Впрочем, вру: такой прекрасный ответ я придумал потом, запоздало, как всегда в таких случаях, на длинной лестнице, а в тот момент… А в тот момент погасла лампа фотографа, в тинистом полусвете потонула исчерченная мною доска, и точно корабль, швартующийся кормой, вдруг надвинулась на кафедру давно томящаяся скукой и непониманием глыба амфитеатра. В этой тусклой обыденности зимнего освещения я еще долго барахтался, вышвырнутый из спасительного круга красивых формул короткой, но неотразимой волной простых физических вопросов. Не было у меня в запасе ясных ответов. Туман приблизительности стоял в голове, и, кроме заученных, но не освоенных сознанием слов об «ограниченности классических понятий» и «принципиальной ненаглядности» квантовых представлений, мне нечего было сказать. А как признаться в своей беспомощности самонадеянному студенту? Наверное, все мое красноречие имело один сомнительный смысл: если тут что-то непонятно, так это оттого, что и должно быть непонятно.
Кончилось все довольно унизительно. Вышел к доске Раковский, Иронически блеснул очками. И заговорил фразами отточенно-острыми, как его безукоризненная мушкетерская бородка.
— Есть лекторы двух типов, — примерно так сказал он. — Когда лектор первого типа заканчивает лекцию, слушатели думают: «Какой он умный и какие мы дураки — мы ничего не поняли!» Когда замолкает лектор второго типа, слушатели с удивлением переглядываются: «Какой он глупый и какие мы умные — мы поняли все!» Я предпочитаю принадлежать ко второму типу. Наш молодой докладчик, по-видимому, отдает предпочтение первому.
Помню смех аудитории, наконец-то повеселевшей после двухчасового уныния, — смех, к которому я не имел права присоединиться.
…Может быть, оттого так пространен на этих страницах рассказ о рождении самых общих физических идей микромеханики, что рассказывающий не забыл, как трудно, но славно прослыть дураком (или, мягче, — простаком) и как легко, но скверно прослыть умником (или, крепче, — шаманом), повествуя об умных вещах, не тобою придуманных.

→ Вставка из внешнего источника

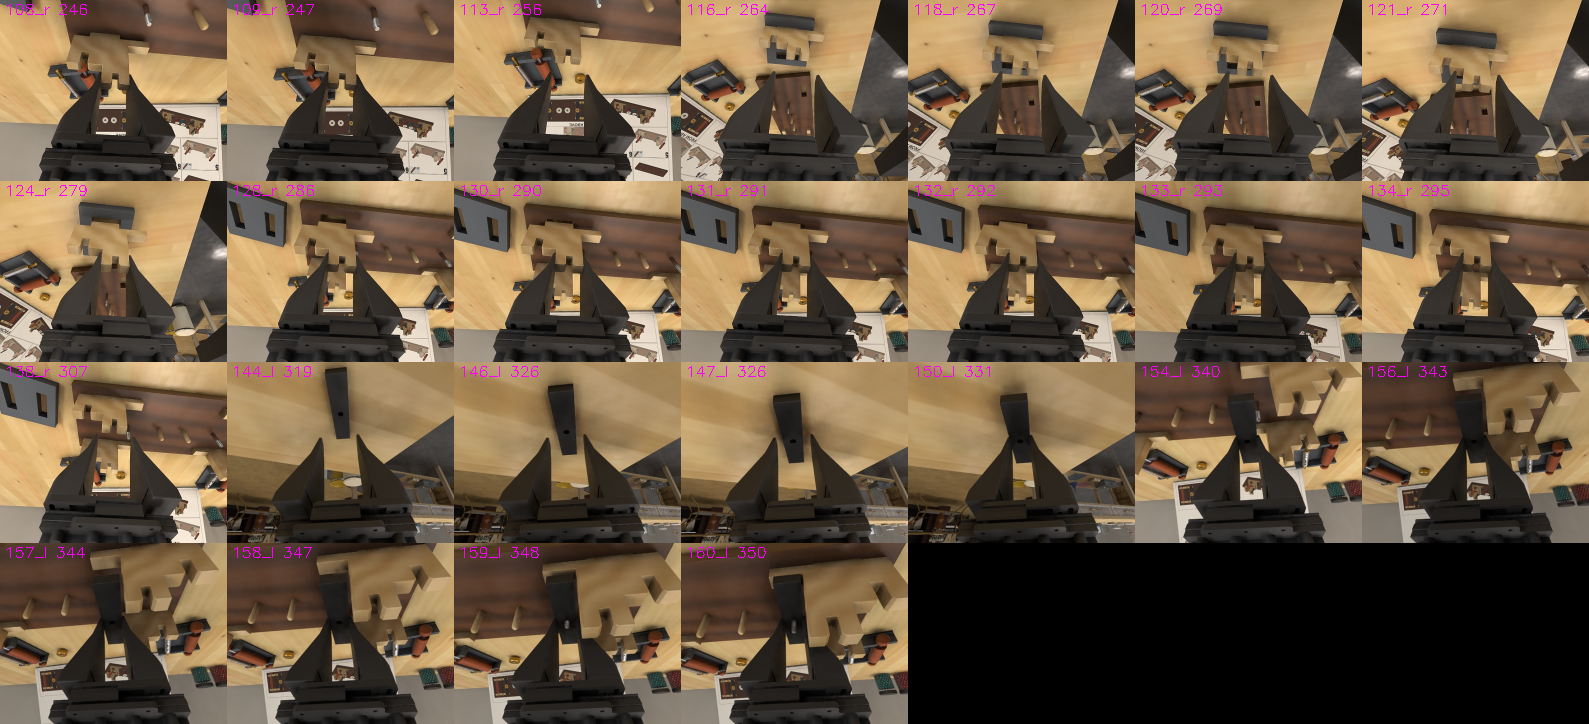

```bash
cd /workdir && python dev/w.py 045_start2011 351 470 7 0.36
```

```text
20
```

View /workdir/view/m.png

Туман приблизительности не рассеивается от заклинаний. А слова об ограниченности классических представлений часто звучат именно как заклинание: «Не суйся с ними в микромир — они там не годятся!» Но физика не вероучение: ей с заклинаниями нечего делать. И квантовой механики не существовало бы, если б за признанием ограниченности классических понятий и образов не последовало выяснения границ этой ограниченности.
Внутриатомный мир изучается человеком в лабораториях большого мира, и другого пути нет. Движутся стрелки приборов, сигналят счетчики, вздрагивают перья самописцев, кинопленка запечатлевает туманные треки, выстраиваются частоколы спектральных линий… Все незримое, что совершается на микроуровне бытия материи, становится доступным наблюдению не раньше, чем оно сумело проявиться в событиях большого масштаба. Неслышный атомный лепет делается явственным, лишь усиленный до громогласной речи больших явлений. А ведь классические понятия возникли при изучении как раз такой крупномасштабной действительности природы.
Так вообразите на минуту, что все физические представления, извлеченные из вековечного земного опыта, оказались бы начисто лишенными смысла при распознании закономерностей микродействительности. Вообразите, что представления о прерывности и непрерывности, о частицах и волнах, о заряде и массе, об импульсе и энергии, наконец, о времени и пространстве, вообразите, что все это стало совершенно бесполезным для научного рассказа о поведении и свойствах материи в ее глубинах. Разве это не значило бы, что между микро- и макромирами нет никакой преемственности — никакой реальной связи? Между ними выросла бы непроницаемая стена без единой щелочки, сквозь которую макросущества в своих макролабораториях могли бы заглянуть в недра атома. Все старания экспериментаторов и теоретиков превратились бы в бессмысленные мытарства. Они не сумели бы даже узнать, что микромира странен, потому что не знали бы о нем ничего.